New Zealand
Individual - Significant developments
Last reviewed - 09 July 2025Double taxation agreements (DTAs)
New Zealand is currently negotiating new and updating DTAs with several countries, including Australia, Croatia, Germany, Hungary, Iceland, Portugal, Slovenia, South Korea, and the United Kingdom.
Best Start & Working for Families
The 2025 Budget included changes to the Best Start tax credit and the Working for Families tax credit. Under the changes, the abatement threshold (the income level at which the entitlements begin to reduce) for Working for Families will increase from $42,700 per year to $44,900. 142,000 families will receive an average of $14 more per fortnight as a result.

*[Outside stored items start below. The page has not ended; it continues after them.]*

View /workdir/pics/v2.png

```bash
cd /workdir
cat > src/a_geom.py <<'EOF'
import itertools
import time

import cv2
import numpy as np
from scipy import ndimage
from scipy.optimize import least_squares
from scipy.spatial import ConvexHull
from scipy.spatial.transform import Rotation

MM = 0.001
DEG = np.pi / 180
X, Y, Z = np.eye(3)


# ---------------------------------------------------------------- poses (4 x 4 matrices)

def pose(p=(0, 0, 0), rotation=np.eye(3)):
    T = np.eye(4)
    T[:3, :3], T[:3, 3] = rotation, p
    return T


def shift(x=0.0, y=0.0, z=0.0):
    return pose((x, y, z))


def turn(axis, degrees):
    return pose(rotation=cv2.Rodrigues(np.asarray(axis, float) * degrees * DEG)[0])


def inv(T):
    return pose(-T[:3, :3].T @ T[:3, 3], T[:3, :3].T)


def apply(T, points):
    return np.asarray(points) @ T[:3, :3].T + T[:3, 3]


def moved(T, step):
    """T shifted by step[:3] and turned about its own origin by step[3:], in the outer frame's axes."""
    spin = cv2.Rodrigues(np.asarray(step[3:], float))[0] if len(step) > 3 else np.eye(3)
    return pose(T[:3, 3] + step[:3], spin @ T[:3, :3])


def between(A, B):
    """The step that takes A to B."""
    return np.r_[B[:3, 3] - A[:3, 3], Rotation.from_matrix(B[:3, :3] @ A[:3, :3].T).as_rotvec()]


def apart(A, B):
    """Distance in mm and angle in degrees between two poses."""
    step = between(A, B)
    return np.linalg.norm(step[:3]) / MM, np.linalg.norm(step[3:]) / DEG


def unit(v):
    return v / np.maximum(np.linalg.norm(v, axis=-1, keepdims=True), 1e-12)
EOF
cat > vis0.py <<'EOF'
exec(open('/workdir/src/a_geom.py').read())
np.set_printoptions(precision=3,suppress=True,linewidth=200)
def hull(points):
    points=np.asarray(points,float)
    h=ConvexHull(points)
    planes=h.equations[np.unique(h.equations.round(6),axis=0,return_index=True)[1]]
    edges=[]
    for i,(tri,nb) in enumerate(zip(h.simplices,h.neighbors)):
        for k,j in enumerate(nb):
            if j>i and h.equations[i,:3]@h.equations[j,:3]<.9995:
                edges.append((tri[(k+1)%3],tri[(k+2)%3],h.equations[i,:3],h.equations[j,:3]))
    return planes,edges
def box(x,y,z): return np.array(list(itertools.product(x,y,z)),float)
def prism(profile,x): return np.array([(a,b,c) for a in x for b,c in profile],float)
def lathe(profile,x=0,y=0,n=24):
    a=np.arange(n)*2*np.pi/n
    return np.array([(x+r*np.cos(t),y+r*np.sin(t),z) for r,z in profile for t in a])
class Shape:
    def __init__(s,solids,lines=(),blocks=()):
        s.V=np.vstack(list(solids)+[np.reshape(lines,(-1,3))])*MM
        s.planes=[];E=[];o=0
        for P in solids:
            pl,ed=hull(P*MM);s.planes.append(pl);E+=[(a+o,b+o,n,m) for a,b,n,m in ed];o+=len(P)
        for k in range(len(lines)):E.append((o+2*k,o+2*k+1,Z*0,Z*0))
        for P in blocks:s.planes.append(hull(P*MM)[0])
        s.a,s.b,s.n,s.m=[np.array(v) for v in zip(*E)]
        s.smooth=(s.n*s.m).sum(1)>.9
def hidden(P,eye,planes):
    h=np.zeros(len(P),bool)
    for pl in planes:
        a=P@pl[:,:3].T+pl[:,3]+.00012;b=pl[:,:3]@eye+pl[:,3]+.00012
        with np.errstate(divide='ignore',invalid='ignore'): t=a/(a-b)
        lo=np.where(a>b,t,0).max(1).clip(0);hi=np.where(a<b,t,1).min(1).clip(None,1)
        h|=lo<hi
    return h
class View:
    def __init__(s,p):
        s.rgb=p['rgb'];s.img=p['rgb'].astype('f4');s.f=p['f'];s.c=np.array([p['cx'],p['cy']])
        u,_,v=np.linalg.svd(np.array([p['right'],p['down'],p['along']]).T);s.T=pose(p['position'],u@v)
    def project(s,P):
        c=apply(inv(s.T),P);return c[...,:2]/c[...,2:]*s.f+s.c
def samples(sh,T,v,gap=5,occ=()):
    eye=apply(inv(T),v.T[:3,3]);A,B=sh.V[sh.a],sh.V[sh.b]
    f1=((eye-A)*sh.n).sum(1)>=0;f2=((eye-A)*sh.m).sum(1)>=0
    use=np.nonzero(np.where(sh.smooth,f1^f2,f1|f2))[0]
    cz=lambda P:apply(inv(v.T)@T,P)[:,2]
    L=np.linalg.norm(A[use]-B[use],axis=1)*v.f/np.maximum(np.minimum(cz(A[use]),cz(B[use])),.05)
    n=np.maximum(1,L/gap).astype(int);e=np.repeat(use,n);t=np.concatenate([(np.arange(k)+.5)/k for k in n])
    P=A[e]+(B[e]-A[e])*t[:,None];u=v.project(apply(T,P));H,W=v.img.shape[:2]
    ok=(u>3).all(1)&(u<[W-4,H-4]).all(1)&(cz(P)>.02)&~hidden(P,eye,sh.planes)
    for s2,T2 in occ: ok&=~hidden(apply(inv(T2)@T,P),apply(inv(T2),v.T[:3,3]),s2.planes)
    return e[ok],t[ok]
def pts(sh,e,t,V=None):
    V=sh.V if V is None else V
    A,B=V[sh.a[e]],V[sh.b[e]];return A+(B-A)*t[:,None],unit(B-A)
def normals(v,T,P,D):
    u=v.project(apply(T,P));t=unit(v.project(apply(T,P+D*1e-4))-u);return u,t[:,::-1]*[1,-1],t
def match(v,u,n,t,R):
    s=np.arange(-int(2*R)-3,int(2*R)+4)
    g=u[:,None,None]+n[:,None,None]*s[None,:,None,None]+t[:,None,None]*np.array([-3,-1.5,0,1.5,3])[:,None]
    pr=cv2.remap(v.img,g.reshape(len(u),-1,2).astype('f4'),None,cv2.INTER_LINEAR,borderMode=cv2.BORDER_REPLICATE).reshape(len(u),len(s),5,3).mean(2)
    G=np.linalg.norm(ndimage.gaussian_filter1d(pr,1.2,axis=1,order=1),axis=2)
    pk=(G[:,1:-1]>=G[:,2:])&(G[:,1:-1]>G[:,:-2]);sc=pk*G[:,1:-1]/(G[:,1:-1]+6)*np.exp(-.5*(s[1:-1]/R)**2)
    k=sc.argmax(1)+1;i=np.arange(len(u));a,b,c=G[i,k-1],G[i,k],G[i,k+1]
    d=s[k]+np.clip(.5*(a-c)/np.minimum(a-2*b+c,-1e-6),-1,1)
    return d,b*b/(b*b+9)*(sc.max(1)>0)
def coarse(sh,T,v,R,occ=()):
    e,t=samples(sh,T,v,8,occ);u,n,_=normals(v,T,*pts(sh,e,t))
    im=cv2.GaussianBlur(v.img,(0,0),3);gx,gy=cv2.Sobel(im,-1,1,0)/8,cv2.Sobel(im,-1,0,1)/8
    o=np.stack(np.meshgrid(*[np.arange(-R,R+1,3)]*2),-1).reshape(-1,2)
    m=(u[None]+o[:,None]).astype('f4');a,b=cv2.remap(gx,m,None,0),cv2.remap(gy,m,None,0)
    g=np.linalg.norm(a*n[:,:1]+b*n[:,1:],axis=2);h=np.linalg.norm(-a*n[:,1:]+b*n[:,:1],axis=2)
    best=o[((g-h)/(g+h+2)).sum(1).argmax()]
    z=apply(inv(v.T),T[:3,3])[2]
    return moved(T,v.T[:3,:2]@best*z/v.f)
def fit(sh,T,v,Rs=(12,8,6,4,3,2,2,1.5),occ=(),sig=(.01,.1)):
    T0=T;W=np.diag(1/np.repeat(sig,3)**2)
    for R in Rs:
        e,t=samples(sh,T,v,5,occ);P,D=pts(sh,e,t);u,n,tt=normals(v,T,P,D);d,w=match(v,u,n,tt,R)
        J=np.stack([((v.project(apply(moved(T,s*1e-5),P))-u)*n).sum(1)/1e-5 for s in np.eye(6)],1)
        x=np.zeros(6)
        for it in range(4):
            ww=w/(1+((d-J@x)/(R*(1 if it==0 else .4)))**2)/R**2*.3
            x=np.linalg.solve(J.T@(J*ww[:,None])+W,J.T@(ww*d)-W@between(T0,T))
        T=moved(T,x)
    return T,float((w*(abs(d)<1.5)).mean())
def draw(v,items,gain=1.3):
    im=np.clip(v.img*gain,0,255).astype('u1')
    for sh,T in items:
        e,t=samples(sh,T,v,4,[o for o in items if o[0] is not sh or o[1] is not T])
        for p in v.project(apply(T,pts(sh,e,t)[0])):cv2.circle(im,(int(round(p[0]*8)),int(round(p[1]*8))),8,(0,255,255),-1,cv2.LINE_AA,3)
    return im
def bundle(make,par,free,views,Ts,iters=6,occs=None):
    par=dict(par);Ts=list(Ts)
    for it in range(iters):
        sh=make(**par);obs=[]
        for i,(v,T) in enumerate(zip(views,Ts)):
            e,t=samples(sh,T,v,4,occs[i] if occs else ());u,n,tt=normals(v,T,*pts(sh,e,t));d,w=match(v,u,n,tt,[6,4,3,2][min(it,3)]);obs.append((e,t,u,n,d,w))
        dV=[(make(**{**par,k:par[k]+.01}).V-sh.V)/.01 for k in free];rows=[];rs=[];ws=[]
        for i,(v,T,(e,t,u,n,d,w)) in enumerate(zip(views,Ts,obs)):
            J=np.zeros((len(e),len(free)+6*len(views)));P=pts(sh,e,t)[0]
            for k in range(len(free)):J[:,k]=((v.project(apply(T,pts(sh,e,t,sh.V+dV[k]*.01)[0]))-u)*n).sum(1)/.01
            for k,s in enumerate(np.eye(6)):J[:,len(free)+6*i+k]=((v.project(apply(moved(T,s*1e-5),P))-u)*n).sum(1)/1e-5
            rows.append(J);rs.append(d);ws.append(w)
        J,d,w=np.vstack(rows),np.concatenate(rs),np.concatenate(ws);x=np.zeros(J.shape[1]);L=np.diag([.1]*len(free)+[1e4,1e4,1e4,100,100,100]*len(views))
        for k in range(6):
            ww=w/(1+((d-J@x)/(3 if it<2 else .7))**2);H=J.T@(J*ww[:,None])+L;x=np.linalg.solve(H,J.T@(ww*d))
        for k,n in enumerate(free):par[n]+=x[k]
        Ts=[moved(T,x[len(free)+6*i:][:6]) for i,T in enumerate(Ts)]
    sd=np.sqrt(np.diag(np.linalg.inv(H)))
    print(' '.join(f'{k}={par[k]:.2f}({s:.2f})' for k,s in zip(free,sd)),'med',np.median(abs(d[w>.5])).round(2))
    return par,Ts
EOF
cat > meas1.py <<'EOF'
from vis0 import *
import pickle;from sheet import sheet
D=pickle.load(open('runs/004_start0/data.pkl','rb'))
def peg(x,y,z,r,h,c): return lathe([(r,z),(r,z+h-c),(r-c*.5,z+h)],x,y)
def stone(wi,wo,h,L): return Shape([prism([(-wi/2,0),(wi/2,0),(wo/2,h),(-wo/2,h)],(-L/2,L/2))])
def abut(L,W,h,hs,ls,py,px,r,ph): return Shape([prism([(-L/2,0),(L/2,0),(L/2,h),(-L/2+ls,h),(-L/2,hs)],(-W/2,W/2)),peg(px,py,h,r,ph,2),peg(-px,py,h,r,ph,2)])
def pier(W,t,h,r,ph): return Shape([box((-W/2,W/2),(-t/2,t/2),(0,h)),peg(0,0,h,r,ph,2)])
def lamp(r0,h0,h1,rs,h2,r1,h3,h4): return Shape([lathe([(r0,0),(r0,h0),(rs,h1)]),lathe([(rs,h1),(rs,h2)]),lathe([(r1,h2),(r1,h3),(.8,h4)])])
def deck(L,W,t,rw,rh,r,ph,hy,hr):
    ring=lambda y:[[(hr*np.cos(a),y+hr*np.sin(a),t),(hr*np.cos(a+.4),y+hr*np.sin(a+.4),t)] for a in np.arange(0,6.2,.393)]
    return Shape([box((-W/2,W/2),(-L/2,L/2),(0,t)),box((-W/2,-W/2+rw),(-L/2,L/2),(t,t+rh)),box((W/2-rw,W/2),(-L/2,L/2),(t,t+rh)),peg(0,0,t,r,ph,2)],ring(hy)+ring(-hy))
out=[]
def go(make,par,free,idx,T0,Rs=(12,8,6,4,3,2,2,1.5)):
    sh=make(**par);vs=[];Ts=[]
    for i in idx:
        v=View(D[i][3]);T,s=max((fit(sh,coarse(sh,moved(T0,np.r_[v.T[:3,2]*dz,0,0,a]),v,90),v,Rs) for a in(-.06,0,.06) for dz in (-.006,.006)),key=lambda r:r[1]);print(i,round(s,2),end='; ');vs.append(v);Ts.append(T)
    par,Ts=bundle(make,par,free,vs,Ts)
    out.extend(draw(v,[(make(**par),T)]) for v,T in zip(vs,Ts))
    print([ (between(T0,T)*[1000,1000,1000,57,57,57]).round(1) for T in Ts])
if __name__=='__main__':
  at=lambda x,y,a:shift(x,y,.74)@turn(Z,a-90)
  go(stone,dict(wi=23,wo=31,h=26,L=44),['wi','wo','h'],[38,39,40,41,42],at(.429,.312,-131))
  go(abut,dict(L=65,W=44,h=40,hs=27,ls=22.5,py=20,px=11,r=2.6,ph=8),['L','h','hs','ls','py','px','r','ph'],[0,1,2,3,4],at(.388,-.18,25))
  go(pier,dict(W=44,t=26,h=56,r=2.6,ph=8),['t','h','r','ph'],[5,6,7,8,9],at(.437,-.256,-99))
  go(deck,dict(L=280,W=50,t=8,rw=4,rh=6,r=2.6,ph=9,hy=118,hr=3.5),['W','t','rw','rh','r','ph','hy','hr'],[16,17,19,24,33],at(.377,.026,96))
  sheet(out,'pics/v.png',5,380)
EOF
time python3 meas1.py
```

Further changes included applying an income test to the first year of the Best Start tax credit which previously provided a flat amount of $73 per week, up to a maximum of $3,838 regardless of income. This aligns with the testing applied in the second and third years of the Best Start tax credit.
KiwiSaver
The 2025 Budget also announced a number of changes to KiwiSaver which aim increase the funds available for investment in New Zealand assets and to strengthen the overall accumulation of members’ savings.
Employee share scheme reporting
The government announced in Budget 2025 it intends to proceed with the taxation of employee share schemes offered by start-ups and unlisted companies, which would allow for the deferral of the taxation point for employees of these companies. This deferral would apply to both the timing of the tax obligation and the calculation of the income. It is designed to address issues for early stage companies where employees might find it difficult to pay taxes on shares they cannot sell at the taxing point, or where valuation might be problematic.
Foreign investment funds (FIFs)
The FIF regime subjects persons with interests in certain foreign entities (that are not controlled foreign companies) to New Zealand tax. You can find further details on the FIF regime in the group taxation section.
The Government has confirmed its intention to progress ongoing efforts to modernise FIF regulations to make New Zealand more attractive to migrants and digital nomads, however the draft legislation for these reforms is not expected to be released until later in 2025. This includes a proposed "Revenue Account Method" allowing qualifying new migrants to calculate FIF income on a realisation basis.
‘FamilyBoost’ tax credit
The FamilyBoost tax credit was introduced in 2024 in relation to childcare costs incurred by families. The credit is available from 1 July 2024.
The amount of the credit for a quarter is equal to 25% of the licensed early childhood education (ECE) fees paid for that quarter, up to a maximum of 975 New Zealand dollars (NZD). However, the amount of the credit abates at the rate of 9.75 cents in the dollar when quarterly household income is greater than NZD 35,000. The amount of the credit is zero when quarterly household income is NZD 45,000 or more.
The tax credit results in a refund for the applicant and is based on actual ECE fees incurred, subject to eligibility requirements. A New Zealand tax resident caregiver of one or more children enrolled with a licensed early childhood service for which ECE fees are incurred may be entitled.
Interest limitation rules
Interest deductibility for borrowing on residential investment property is being phased back in over the next two tax years. Since1 April 2024, 80% of the interest expenses incurred for amounts borrowed in relation to residential property have been deductible. This is regardless of when the property was acquired or when the loan was drawn down. From 1 April 2025, interest deductibility will be fully restored (i.e. 100% deductibility), subject to other provisions governing interest deductibility.